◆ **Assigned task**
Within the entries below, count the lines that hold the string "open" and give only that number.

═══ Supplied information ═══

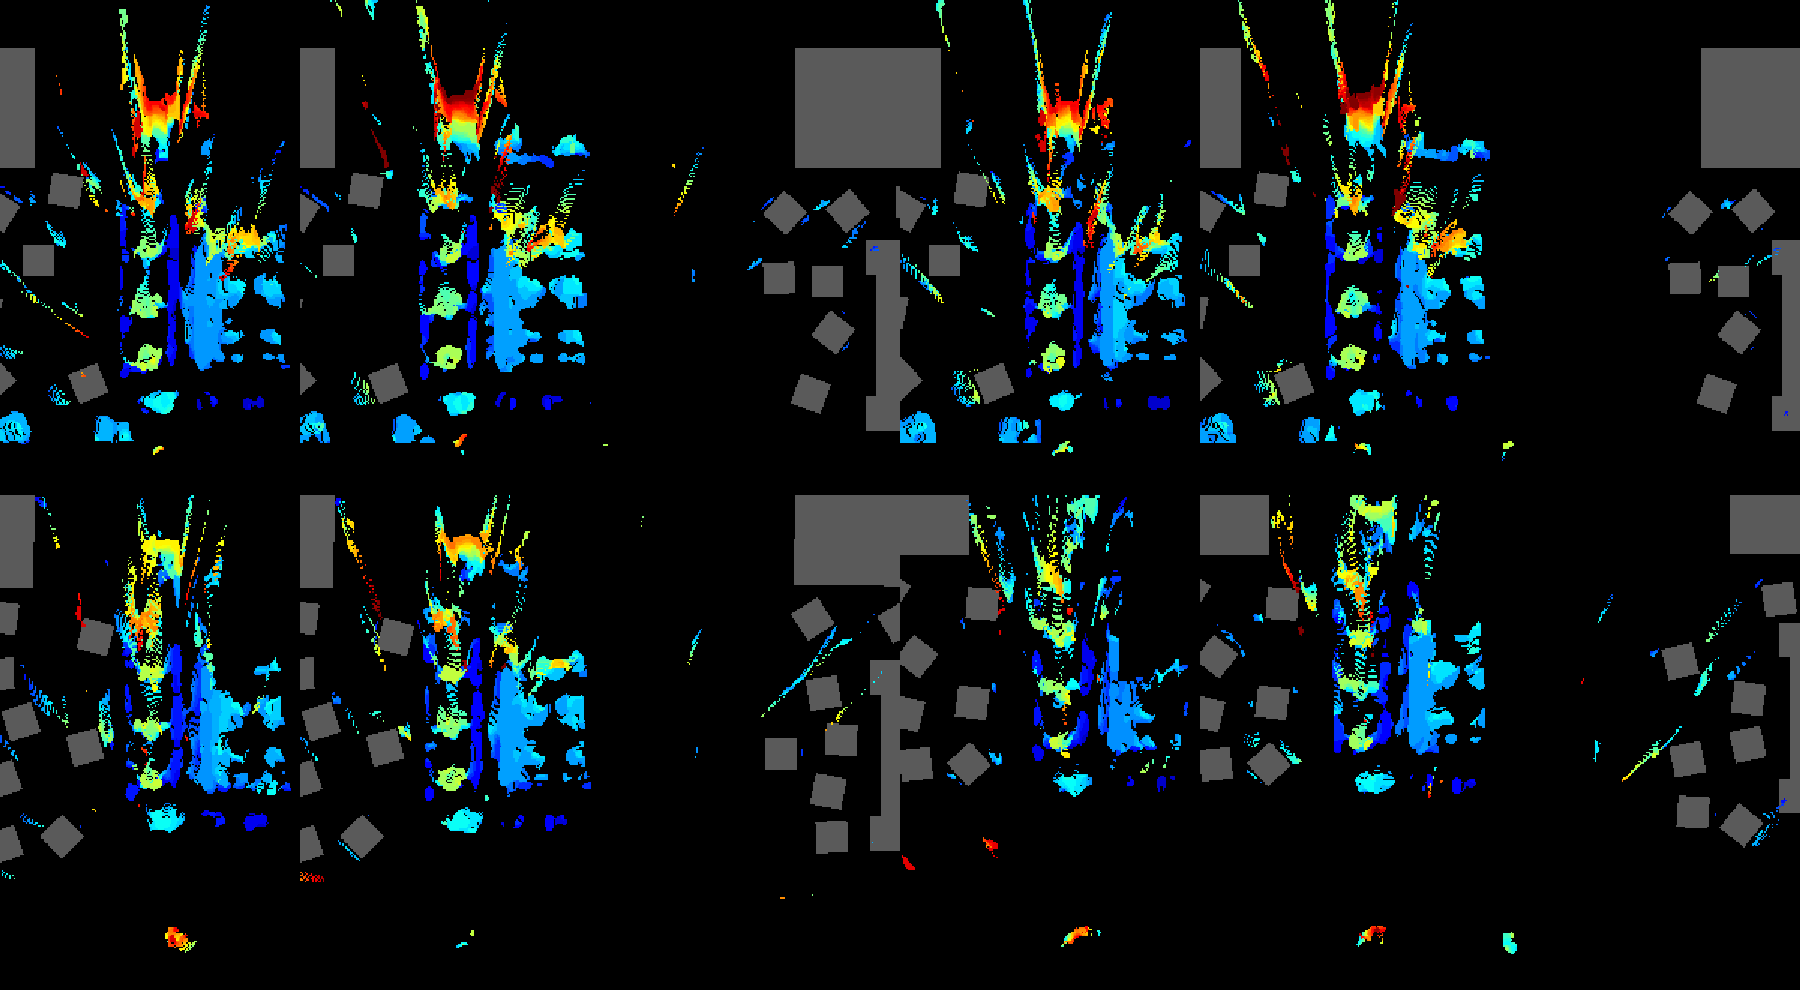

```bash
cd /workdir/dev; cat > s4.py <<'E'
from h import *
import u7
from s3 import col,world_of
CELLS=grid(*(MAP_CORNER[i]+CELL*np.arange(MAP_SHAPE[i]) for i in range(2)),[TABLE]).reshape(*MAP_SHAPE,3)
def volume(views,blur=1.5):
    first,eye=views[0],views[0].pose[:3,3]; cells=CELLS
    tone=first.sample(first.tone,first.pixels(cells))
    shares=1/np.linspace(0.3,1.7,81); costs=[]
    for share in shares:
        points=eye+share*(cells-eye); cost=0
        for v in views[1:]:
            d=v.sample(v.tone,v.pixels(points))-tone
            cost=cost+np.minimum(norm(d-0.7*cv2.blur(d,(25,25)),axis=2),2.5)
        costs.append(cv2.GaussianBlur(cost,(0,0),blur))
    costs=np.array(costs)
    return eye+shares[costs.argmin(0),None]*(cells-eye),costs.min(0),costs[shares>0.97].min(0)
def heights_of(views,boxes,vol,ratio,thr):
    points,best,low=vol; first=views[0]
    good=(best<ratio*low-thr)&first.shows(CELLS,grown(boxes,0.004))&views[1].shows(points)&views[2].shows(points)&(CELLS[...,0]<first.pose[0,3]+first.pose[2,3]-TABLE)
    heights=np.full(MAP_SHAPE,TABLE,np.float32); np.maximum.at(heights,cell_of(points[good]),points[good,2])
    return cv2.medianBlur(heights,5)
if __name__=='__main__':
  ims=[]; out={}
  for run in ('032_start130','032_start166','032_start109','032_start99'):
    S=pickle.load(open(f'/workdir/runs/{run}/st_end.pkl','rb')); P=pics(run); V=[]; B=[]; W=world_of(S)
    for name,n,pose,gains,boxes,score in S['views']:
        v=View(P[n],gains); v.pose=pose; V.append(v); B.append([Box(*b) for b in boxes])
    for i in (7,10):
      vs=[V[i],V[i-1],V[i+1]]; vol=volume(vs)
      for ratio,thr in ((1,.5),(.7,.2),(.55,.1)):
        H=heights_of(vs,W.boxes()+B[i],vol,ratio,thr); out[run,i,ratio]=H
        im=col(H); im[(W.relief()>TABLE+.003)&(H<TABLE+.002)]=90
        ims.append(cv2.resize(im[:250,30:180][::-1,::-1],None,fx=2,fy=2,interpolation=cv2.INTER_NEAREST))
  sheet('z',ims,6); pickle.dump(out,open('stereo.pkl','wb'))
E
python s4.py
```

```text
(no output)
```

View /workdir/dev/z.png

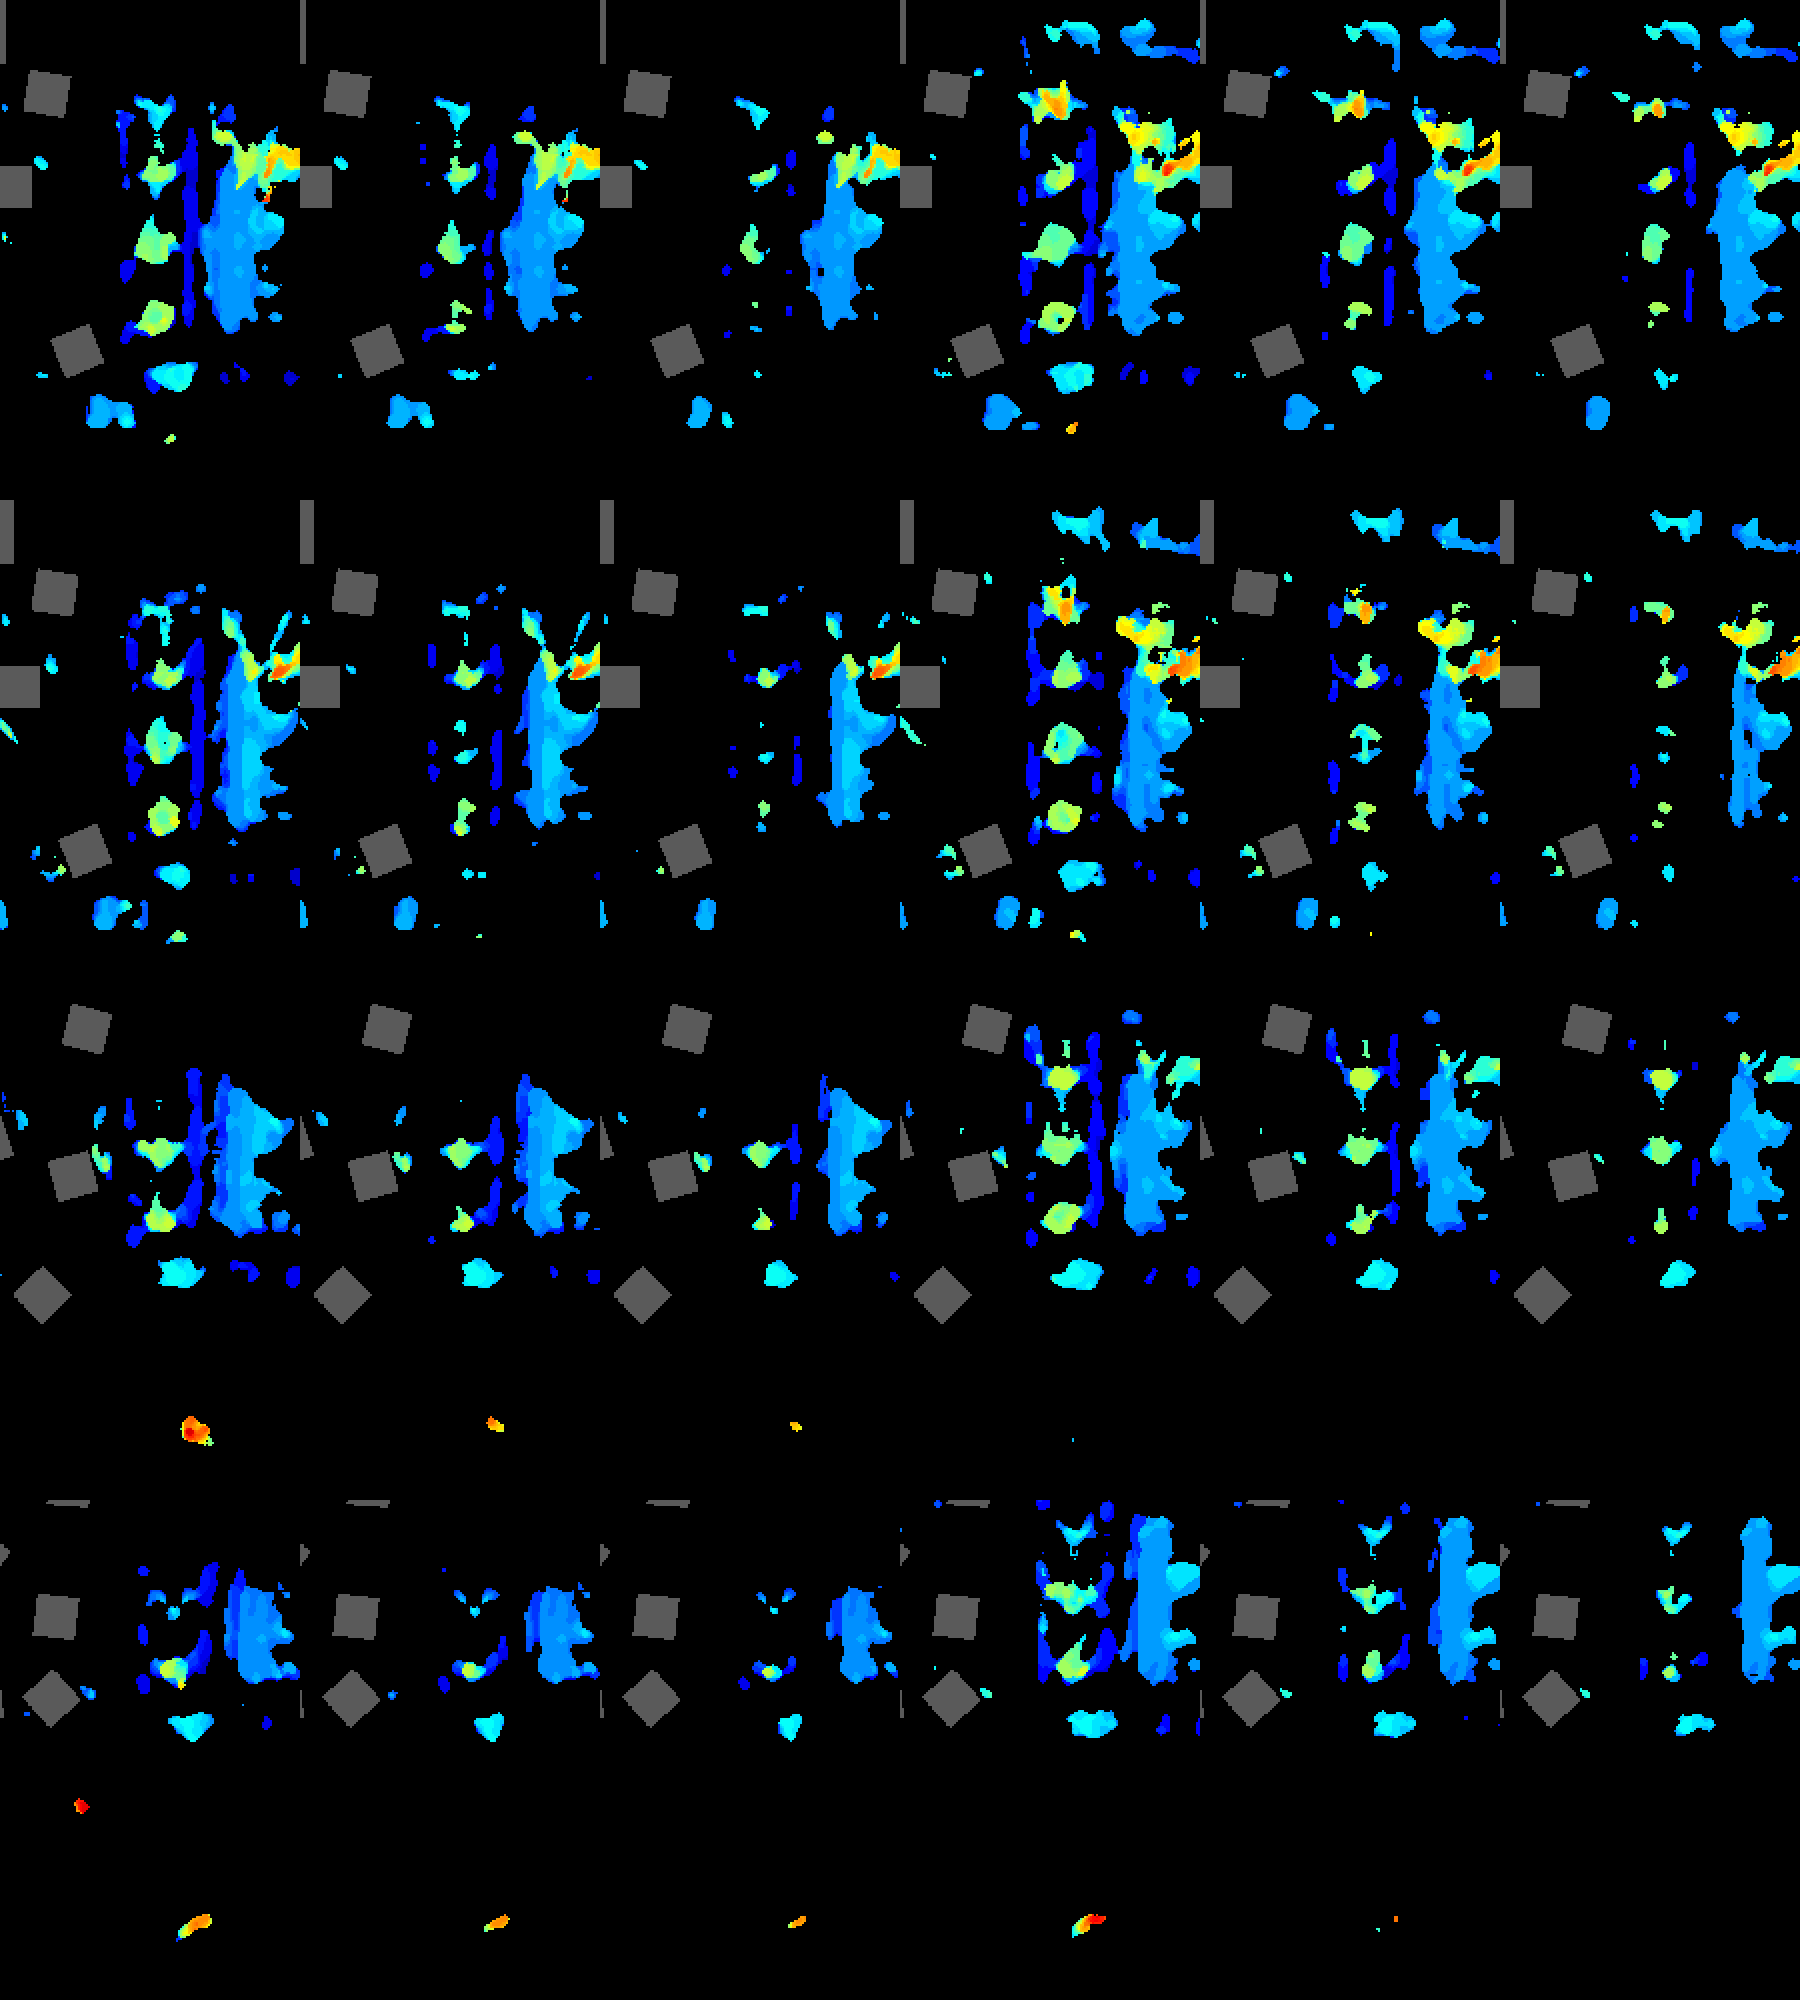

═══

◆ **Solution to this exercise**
2